Local Microfinance Systems & their Accessibility by Smallholder Farmers in Uganda

Local Microfinance Systems & their Accessibility by Smallholder Farmers in Uganda

The microfinance industry worldwide has been recognized as an instrumental tool for poverty alleviation and economic growth. Therefore, socio-economic transformation efforts of low income and poor community have been possible through accessing semi-formal and informal financial products/ services. The pivotal role of the microfinance has helped foster the growth and development of small and medium enterprises in the world by providing start-up and business expansion capital among other financial services. Microfinance institutions target the poor who are considered risky but the repayment rate turns to be positive as compared with the regular commercial banks (Zeller and Sharma, 1998). Based on this backdrop, ACSA underscores that ensuring farmers have adequate access to financial resources is a key tenet of successful rural development strategies and that without adequate access to financial systems for savings and loans, smallholder farmers who face negative shocks, such as droughts, illness or a significant drop in the prices, can lose some of the few assets they do have. Conversely, smallholder farmers who have access to well-designed credit, savings and insurance services can avail themselves of capital to finance the inputs, labour and equipment they need to generate income; can afford to invest in riskier but more profitable enterprises and asset portfolios; can reach markets more effectively; and can adopt more efficient strategies to stabilize their food consumption. In summary, broader access to financial services provides opportunities for improving access to the agricultural output, food security and economic vitality of entire communities and nations. 

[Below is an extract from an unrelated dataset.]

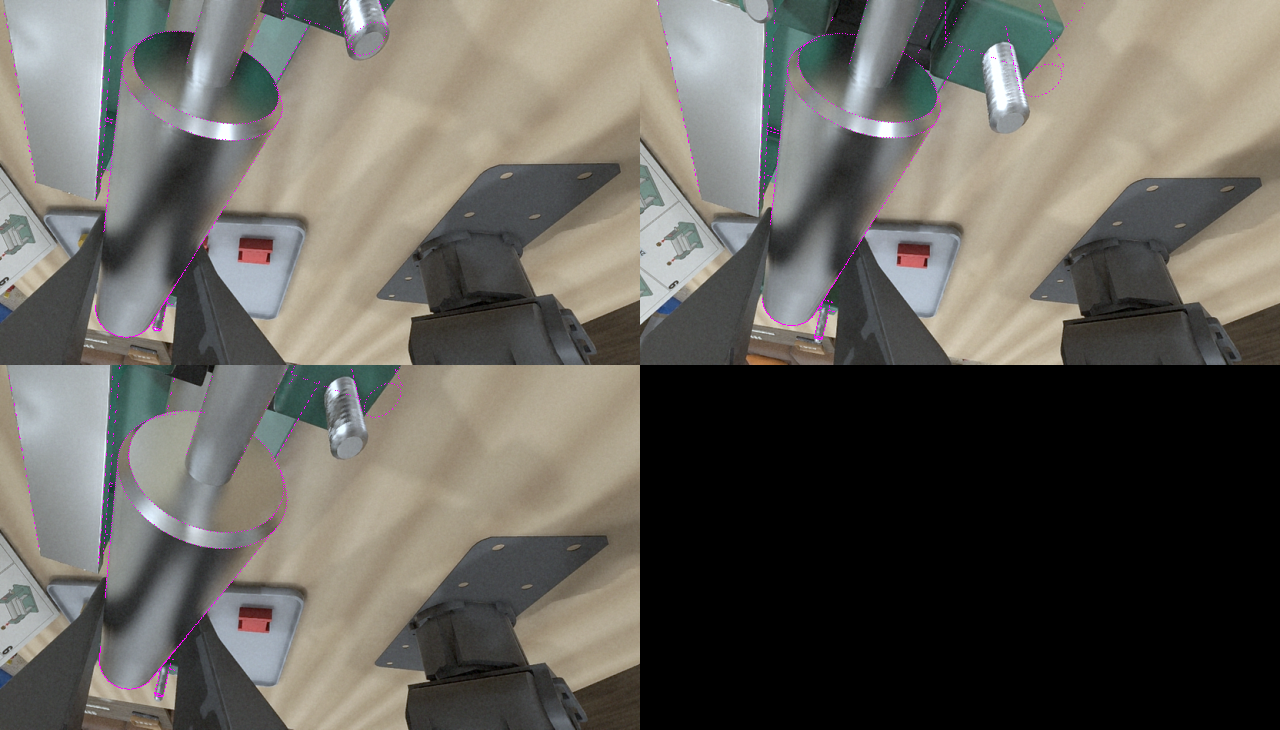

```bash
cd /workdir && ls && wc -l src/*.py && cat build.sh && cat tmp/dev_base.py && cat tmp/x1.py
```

Despite this widely accepted notion underscored by ACSA, rural financial systems have been largely designed, crafted and implemented with little participation of the intended beneficiaries regarding accessibility, practicability and membership parameters. In a bid to provide a streamlined framework for participation, accessibility and initiation of financial systems in communities aimed at benefiting smallholder farmers, ACSA sanctioned this study to assess the existing local microfinance systems and their accessibility by smallholder farmers in Uganda which culminated into a user-friendly guide for entry, development and usability of local microfinance systems.